Faster Way to Raycast for 5 million rays

[matangpanchal]

Dear Sir, I am looking for a faster way to ray cast rays with one origin and direction having a Triangle mesh in the way. in my scenario rays are almost 4 -5 millions , Raycast method of Staticmesh is giving much better performance compared to the WPF hittest method, for example rays something around 5 million takes more than 1 minute in wpf hittest method where as above mentioned raycast method does the same in 10 secs. 👍 , I tired raycast method in parallel for each loop and it completes in 3.4 seconds approx. Which is very good enough in comparision of the default one, but I am interested in getting/ knowing any other approach which can boost more performance. So please let me know if any such approach exists.

Regards, Matang

[RossNordby]

It's possible to do much, much better than what bepuphysics v1 exposes for ray casts. With a very high quality implementation on sufficient hardware, 500 million coherent rays per second is achievable, and billions is possible with some implementation/hardware combos.

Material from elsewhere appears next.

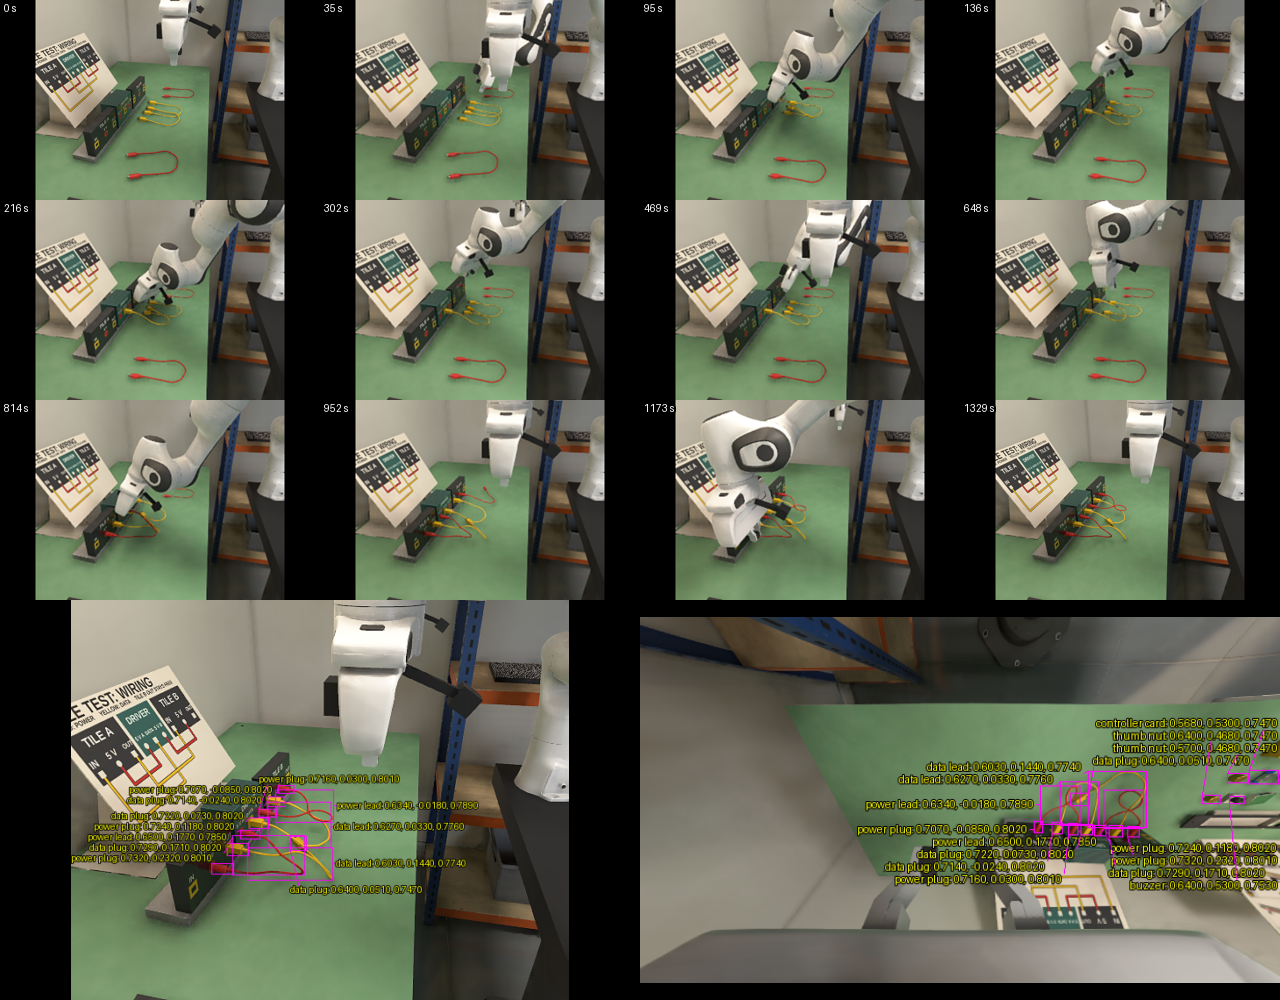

Getting to those numbers does typically require things that aren't exactly CPUs, though. Many high performance raytracers are implemented on GPUs, and some are built with some other more exotic architectures in mind (like xeon phi).

That said, there are still massive implementation improvements compared to bepuphysics v1 available on a regular CPU. This would be composed of three big parts:

1. Better tree quality. v1's tree builder was designed for build performance and is pretty bad across the board. As measured by SAH, its trees tend to be somewhere between 1.3 and 1.6 times worse than a simple sweep builder. (v2 uses an incrementally refining builder which can approach a sweep builder in quality, and I'm planning a revamp which should allow it to often beat an up-front sweep builder.)
2. Better cache coherence. v1's tree is absolutely terrible for this- it's composed of heap allocated nodes padded with unnecessary data, so pretty much every step of a traversal will result in a cache miss. While this becomes less horrible in bulk ray tests against smaller datasets that fit into L2, it's still far from ideal. v2 uses a far nicer layout (and is slated to be improved significantly still).
3. SIMD enabled batch traversals. It's possible to batch tests together to make use of simd widths greater than the 3 components of 3d bounding boxes, and this can have massive benefits when testing large numbers of rays at the same time. It both reduces the ALU time via wider operations and explicitly amortizes the cost of loading a given node from memory across many ray tests.

Taken together, I think it should be possible for v2 to reach 10 to 100 million coherent rays per second on a consumer level machine depending on the difficulty of the scene and the underlying CPU.

So, the easiest thing to do to get better performance would be 'use v2 once it's ready', but getting this kind of raytracing work in will take a few more months. If you only care about CPU raytracing performance, you might want to look at Intel's Embree, which already does everything I've mentioned very well.

[matangpanchal]

Dear Sir, I am very glad to receive such an extensive explanation and guidance. Thanks a lot for it.

Actually I am aware of Optix Library from Nvidia, which is very powerful GPU based library for raytracing. I am using it in one of my project also, but here (in above mentioned project) I am not able to integrate it with .net applications developed in c# or vb.net. If it is possible to use it from c# or vb.net and you are aware then I request you to share such resource.

Thanks for suggesting Embree, I will definitely explore it.

Apart from Raycast I am using BEPU for Inverse kinematics also, which is very helpful too. Thanks for making such library.

[RossNordby]

Depending on the target platforms, writing a C# wrapper for the C API should work (using DllImport, extern and so on), but I don't know of any existing wrappers.

[matangpanchal]

Ok, thank you very much